In this paper, DFT is used to study the effects of Al on anosovite crystal structure, electronic structure, and flotation behavior. Moreover, the flotation experiment on Ti₃O₅ and Al₂TiO₅ crystals are conducted, and DFT calculation results are accurate. The main conclusions are as follows:

(1) The energy of all Al₂TiO₅ band increased about 2 eV compared with that of Ti₃O₅, indicating that the valence and conduction bands have increased in energy. The energy band shifts to the positive direction promotes the flotation effect.

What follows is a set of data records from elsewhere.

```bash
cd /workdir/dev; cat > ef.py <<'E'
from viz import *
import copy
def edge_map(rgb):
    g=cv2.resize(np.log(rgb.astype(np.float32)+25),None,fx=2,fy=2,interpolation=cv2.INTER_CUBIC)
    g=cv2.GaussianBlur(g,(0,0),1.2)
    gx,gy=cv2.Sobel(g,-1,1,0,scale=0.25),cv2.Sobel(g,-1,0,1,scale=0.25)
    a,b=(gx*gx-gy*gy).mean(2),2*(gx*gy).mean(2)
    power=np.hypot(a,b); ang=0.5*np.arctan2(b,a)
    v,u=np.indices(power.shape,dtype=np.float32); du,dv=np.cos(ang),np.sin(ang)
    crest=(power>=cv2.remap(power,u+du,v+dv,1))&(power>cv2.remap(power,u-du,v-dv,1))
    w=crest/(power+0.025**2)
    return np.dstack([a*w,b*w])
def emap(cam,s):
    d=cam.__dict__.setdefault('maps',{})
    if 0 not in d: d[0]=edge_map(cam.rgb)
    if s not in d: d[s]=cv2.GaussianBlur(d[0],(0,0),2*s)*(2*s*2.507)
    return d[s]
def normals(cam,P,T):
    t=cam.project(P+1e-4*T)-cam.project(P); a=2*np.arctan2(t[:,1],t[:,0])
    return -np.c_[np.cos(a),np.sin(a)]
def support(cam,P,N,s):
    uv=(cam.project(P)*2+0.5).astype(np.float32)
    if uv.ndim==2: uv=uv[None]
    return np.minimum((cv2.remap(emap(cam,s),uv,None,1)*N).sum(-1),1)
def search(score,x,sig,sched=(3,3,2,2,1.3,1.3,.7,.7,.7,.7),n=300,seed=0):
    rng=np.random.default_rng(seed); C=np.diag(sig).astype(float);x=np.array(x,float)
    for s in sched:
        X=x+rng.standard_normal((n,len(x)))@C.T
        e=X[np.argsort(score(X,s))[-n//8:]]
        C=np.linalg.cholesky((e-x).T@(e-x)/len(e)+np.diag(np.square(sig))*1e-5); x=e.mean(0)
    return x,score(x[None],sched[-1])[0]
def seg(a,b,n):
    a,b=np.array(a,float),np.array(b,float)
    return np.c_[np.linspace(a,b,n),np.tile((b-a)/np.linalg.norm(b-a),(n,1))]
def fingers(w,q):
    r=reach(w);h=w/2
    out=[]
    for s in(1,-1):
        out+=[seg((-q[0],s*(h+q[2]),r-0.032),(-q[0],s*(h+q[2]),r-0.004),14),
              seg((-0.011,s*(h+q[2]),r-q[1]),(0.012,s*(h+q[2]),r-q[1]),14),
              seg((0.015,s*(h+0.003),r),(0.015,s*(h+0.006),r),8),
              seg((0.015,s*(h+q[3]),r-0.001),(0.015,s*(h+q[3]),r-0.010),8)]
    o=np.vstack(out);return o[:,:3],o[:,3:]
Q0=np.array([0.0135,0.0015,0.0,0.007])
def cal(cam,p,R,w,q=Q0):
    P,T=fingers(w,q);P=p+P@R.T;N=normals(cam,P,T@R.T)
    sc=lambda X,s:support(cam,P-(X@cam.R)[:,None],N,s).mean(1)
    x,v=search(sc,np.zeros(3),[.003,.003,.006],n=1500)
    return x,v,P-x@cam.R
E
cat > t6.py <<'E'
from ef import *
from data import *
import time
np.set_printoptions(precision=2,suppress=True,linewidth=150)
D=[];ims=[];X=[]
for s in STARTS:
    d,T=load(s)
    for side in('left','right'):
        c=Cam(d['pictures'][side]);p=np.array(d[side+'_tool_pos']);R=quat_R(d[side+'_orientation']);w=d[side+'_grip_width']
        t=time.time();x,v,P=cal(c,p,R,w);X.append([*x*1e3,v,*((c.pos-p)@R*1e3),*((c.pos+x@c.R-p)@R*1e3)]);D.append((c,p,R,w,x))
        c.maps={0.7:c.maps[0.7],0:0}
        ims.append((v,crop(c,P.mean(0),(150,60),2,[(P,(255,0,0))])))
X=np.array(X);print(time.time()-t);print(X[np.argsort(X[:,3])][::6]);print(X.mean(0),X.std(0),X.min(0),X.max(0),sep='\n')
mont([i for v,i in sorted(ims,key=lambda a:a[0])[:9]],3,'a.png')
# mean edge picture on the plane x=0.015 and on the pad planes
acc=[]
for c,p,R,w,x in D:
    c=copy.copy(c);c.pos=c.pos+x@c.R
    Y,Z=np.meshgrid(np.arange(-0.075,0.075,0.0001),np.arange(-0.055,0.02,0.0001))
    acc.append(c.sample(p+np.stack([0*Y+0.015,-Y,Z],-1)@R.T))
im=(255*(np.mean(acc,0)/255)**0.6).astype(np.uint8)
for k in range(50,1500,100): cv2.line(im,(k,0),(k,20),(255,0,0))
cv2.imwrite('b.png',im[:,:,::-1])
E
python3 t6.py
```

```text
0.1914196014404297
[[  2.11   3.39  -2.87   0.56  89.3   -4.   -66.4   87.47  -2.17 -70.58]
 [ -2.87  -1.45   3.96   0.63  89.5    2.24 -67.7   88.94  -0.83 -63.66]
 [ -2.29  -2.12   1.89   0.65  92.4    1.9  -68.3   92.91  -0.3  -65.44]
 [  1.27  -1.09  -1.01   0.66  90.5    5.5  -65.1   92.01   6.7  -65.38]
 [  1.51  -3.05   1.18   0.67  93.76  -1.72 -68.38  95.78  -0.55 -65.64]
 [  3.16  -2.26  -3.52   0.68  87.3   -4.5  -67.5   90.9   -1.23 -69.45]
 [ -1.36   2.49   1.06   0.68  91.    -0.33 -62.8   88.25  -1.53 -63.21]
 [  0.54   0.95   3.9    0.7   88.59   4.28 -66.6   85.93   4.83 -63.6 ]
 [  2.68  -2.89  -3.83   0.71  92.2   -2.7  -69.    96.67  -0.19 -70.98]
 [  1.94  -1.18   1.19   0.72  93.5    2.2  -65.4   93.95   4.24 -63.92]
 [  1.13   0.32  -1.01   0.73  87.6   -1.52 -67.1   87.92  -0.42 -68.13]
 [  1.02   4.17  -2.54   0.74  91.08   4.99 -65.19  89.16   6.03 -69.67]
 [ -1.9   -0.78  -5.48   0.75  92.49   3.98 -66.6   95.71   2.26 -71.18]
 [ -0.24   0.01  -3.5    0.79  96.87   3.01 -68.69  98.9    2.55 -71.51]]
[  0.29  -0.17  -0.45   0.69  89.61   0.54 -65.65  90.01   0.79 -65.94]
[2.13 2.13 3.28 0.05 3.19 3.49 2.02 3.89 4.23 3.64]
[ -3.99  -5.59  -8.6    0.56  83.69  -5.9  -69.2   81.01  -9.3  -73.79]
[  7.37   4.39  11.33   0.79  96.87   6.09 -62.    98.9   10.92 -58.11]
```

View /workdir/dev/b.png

(2) Compared with Ti₃O₅ crystal, O atom obtains more electrons in Al₂TiO₅ crystal because the Ti atom receives electrons more easily than Al atoms in the Al₂TiO₅ crystal. The Al₂TiO₅ crystal possesses a larger Ti–O bond population than Ti₃O₅, and the Ti–O bonds length is shorter; therefore, the covalency of Al₂TiO₅ crystal is stronger. Moreover, the Al–O bonds covalency in the Al₂TiO₅ crystal is greater than that in the Ti₃O₅ crystal.

(3) The Al₂TiO₅ crystal has a higher recovery rate compared with the Ti₃O₅ crystal when the flotation conditions are the same. Therefore, doping an Al component into the Ti₃O₅ crystal should be beneficial for improving the flotation effect from TBBF slag.